The big day is Tuesday, and Wall Street is just about unanimously agreed that the central bank will stand pat and not raise rates. And with the Presidential election approaching, it's very unlikely that the Fed will increase rates before then. Some economists don't expect any more hikes for the rest of this year. Others say that if the present slowdown in the economy turns out to be a hard landing instead of a soft one, the next interest rate move could even be a decrease.
In addition to recent good news on inflation, the Fed can take heart from an impressive gain in productivity, and indications that that surge is not transitory. Fed chairman Alan Greenspan has said he believes this pickup is a permanent result of the technology boom that is transforming the American economy. If so, that will enable the economy to continue to grow with inflation remaining under control and corporate earnings holding up.
Bruce Steinberg, Merrill Lynch's chief economist, says productivity gains tend to lag technology spending by roughly two and a half years. "Since tech spending has risen at a 25 percent rate during the past two years," he says, "productivity gains should remain strong." Noting that some industries have shown little or no gains thus far, he "guesstimates" that over-all productivity growth is still being underestimated by a full percentage point. That's the kind of statement that's sure to warm the hearts of Greenspan and his fellow central bankers.

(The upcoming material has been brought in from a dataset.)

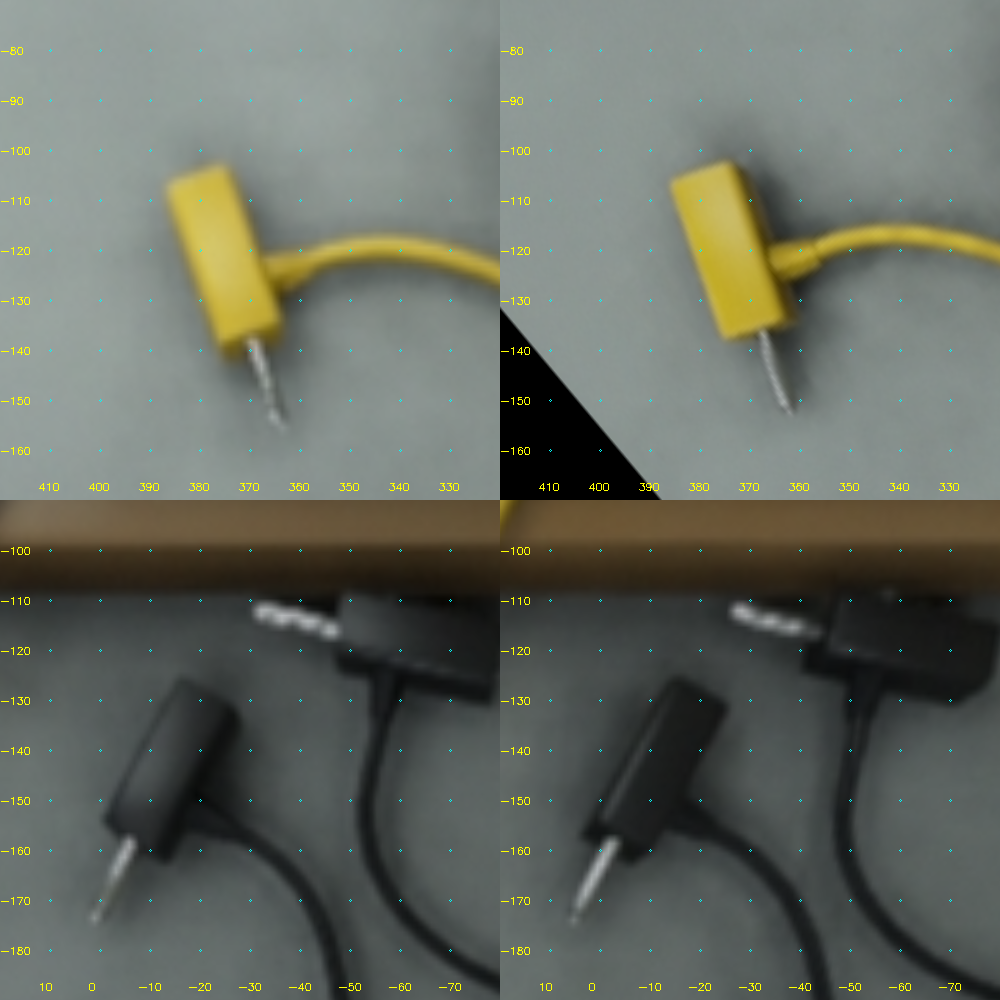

As the Fed presses the pause button, it might be instructive in this globalized economy to look at what's happening around the world. Just last week, the Bank of Japan announced its first interest-rate increase in a decade, and Norway's central bank raised rates as well. Over the last year, central banks all over have been raising rates along with the Fed.
Ed Hyman, chief economist of the International Strategy & Investment economic consulting firm, who keeps track of such things, says the Bank of Japan hike was the 113th central bank tightening over the last 14 months. And even though the Fed may be done tightening, other central banks are not, he says, predicting another hike by the European Central Bank next month.
Hyman also notes that it takes 12 months for changes in short-term interest rates by the G-7 industrial companies to influence the U.S. economy. Since tightenings started 14 months ago, he adds, "U.S. activity should just now be starting to slow."
So with a policy-making meeting just days away, many people on Wall Street are now focusing not on whether the Fed will raise rates, but on whether the economic slowdown it has orchestrated will be too soft, too hard or just right.